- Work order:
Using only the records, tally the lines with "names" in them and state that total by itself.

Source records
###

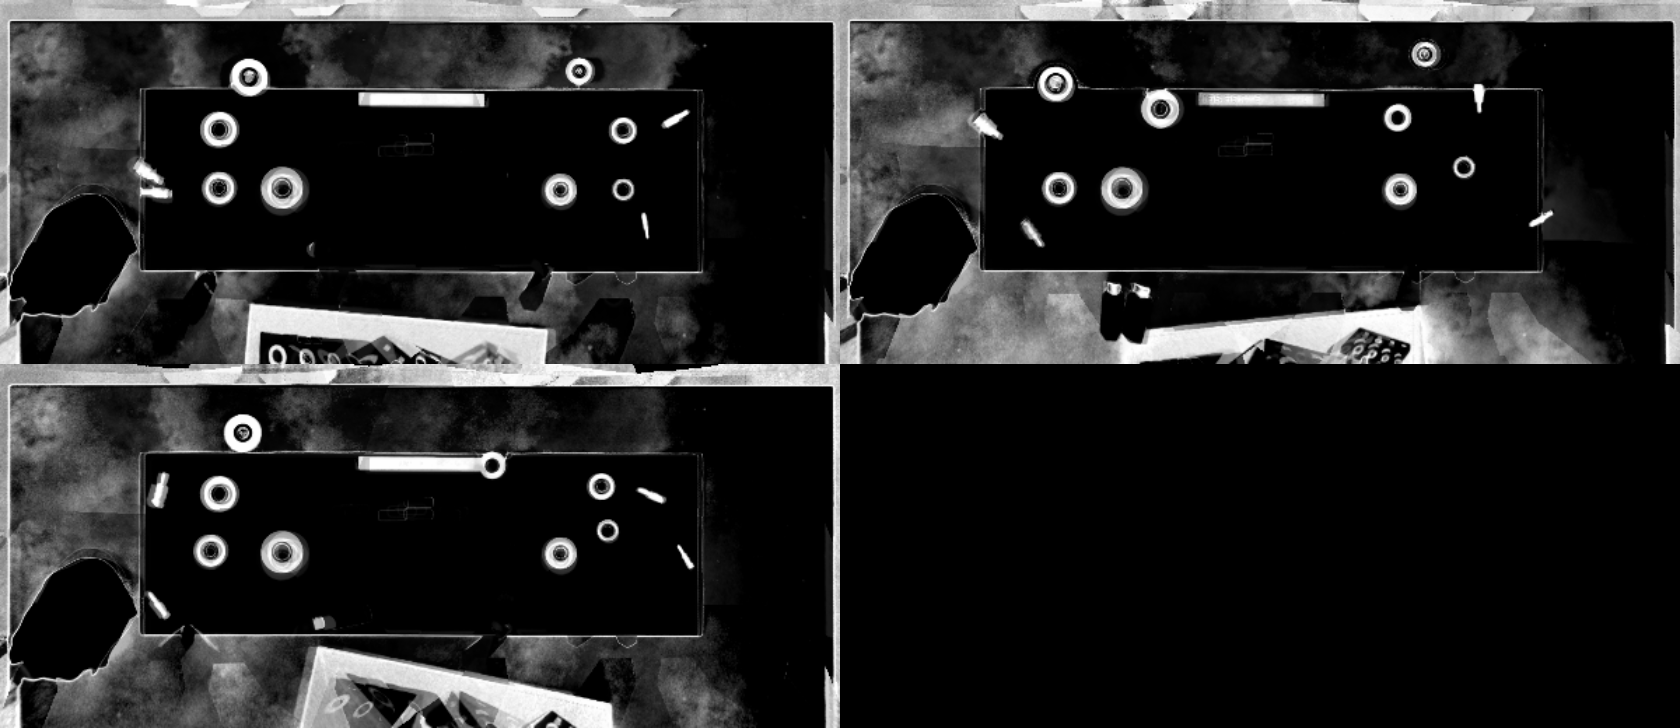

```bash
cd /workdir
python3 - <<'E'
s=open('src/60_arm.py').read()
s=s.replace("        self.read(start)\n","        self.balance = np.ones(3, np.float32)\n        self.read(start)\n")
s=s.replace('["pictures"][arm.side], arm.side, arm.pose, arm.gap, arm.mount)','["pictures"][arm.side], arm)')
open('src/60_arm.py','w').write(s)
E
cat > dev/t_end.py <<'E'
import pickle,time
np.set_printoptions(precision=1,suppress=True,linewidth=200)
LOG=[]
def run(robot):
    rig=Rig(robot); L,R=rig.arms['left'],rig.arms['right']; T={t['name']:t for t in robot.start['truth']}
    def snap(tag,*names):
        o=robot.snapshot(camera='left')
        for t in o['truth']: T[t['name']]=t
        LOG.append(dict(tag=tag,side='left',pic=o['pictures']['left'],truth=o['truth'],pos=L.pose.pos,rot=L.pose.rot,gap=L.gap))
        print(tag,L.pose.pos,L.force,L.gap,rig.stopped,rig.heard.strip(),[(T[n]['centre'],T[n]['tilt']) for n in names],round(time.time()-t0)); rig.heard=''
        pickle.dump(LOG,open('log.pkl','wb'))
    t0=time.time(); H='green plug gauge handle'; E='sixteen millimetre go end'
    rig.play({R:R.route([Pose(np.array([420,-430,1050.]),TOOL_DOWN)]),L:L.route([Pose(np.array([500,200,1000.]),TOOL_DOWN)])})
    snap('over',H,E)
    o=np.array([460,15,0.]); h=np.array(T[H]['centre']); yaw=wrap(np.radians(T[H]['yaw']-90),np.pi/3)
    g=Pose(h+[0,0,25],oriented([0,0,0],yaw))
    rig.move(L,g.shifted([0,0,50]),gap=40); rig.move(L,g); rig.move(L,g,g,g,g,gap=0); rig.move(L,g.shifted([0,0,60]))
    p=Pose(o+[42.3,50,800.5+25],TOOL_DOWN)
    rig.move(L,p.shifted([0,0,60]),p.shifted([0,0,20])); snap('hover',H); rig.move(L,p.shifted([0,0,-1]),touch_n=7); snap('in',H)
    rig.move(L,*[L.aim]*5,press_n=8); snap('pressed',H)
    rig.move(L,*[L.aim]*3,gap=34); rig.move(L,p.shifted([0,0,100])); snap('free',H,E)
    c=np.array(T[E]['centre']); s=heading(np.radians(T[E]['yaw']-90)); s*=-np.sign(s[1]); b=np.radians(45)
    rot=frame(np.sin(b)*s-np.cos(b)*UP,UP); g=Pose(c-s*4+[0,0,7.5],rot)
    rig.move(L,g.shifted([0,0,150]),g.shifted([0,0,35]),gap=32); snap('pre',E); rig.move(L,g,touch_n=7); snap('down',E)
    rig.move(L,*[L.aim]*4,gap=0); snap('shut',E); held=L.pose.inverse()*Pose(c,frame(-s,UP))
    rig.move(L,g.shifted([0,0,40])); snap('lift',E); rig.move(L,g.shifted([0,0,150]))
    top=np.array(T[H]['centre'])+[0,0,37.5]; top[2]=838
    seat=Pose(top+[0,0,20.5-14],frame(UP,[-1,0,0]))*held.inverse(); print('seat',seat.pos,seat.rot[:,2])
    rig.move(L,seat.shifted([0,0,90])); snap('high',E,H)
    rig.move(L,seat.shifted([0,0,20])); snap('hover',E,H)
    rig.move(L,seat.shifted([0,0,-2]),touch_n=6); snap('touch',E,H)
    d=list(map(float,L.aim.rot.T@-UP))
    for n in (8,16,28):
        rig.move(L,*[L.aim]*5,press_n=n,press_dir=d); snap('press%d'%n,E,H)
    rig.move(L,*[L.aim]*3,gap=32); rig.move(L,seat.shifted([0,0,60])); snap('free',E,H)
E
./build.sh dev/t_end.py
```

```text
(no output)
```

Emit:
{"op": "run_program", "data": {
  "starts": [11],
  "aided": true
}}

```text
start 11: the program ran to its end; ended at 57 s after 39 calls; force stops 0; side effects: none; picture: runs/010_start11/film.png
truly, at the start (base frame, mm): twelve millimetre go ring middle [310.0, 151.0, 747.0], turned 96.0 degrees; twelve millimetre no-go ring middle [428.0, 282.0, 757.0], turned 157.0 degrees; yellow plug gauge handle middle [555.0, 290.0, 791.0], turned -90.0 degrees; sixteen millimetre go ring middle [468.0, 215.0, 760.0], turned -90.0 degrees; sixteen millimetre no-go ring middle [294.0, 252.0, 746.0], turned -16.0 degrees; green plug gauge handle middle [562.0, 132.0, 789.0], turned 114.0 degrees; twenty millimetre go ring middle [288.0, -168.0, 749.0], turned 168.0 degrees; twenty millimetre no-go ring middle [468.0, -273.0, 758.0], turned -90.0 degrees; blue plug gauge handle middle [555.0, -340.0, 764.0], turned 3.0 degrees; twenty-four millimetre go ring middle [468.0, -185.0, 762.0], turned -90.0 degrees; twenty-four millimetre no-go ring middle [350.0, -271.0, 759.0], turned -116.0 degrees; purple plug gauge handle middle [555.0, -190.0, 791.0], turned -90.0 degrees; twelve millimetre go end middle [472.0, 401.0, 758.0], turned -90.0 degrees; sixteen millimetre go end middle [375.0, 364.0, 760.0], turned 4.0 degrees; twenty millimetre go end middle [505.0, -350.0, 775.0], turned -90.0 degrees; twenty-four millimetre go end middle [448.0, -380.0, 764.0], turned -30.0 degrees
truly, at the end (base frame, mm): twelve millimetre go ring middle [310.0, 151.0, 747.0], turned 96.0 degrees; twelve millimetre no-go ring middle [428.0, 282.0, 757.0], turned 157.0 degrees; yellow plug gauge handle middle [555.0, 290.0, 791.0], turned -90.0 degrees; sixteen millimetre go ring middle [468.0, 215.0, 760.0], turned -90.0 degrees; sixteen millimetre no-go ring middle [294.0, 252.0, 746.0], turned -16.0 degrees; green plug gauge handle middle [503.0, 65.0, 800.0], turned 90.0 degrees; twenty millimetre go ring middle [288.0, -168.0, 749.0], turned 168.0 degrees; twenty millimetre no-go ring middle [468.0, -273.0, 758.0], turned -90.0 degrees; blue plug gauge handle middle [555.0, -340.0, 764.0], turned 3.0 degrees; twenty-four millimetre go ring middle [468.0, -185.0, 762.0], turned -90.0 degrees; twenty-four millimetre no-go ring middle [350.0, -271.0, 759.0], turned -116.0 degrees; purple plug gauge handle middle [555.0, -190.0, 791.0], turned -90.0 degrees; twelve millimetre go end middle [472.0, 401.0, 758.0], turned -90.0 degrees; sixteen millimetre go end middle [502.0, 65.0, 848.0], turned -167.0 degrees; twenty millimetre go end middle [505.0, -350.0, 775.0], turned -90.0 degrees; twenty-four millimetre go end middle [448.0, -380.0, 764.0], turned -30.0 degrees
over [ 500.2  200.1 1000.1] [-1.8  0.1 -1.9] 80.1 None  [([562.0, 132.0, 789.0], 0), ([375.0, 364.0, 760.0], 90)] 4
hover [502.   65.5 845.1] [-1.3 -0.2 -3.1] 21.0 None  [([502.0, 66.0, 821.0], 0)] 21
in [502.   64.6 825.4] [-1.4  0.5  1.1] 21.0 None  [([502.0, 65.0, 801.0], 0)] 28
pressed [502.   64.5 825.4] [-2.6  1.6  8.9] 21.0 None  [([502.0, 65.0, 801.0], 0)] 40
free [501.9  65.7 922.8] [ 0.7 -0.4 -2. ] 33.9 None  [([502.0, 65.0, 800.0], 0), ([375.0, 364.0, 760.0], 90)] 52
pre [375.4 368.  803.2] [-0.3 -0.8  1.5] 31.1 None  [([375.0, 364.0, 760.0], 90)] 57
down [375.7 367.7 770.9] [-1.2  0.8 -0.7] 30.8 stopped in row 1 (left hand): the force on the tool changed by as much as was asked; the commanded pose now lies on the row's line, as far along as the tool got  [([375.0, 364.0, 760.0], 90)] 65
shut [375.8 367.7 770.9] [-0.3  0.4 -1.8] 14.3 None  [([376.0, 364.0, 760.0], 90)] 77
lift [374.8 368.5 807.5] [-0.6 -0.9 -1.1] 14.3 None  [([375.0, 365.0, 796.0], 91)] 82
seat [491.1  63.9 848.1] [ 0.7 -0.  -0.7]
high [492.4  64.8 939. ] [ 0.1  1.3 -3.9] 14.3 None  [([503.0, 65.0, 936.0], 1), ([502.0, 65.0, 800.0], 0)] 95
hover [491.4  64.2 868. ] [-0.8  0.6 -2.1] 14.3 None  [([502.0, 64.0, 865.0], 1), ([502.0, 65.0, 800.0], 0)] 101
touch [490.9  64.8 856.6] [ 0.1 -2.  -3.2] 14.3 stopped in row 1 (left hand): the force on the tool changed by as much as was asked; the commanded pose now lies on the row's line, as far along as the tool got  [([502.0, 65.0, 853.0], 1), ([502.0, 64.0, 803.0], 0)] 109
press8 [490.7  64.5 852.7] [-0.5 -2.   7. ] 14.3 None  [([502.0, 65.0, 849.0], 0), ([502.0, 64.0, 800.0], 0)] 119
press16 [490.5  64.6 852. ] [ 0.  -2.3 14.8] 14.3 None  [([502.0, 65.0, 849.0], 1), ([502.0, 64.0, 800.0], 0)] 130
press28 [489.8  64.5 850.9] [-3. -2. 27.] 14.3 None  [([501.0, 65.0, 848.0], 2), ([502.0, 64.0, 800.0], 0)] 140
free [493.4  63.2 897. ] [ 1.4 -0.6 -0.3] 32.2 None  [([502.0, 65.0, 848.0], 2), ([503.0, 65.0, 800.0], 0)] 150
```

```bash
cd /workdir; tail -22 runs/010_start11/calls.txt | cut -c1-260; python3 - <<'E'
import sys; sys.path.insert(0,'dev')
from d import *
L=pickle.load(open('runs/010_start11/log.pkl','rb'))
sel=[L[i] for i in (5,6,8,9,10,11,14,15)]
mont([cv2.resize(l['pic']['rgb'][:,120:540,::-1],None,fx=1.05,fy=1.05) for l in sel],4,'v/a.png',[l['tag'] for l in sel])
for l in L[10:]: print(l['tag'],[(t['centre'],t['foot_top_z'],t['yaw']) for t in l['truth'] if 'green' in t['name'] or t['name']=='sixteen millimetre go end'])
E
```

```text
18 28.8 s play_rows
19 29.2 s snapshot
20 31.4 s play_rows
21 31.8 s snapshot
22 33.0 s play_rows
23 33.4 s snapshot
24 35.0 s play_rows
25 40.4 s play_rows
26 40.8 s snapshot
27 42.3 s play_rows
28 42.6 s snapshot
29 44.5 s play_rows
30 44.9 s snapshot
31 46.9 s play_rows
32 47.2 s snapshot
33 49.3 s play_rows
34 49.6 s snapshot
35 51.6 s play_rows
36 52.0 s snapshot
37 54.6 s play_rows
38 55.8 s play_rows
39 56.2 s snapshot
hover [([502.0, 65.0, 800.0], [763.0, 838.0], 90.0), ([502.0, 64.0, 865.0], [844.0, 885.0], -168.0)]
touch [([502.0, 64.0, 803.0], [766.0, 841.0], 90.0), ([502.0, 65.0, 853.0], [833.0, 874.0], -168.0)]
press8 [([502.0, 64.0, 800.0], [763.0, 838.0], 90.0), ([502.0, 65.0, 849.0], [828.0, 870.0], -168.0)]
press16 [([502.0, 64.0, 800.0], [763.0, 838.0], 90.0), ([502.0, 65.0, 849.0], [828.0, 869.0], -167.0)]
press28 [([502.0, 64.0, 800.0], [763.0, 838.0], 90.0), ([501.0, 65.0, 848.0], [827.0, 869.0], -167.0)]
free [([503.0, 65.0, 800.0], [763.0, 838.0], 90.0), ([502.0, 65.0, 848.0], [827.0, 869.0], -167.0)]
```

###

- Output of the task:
2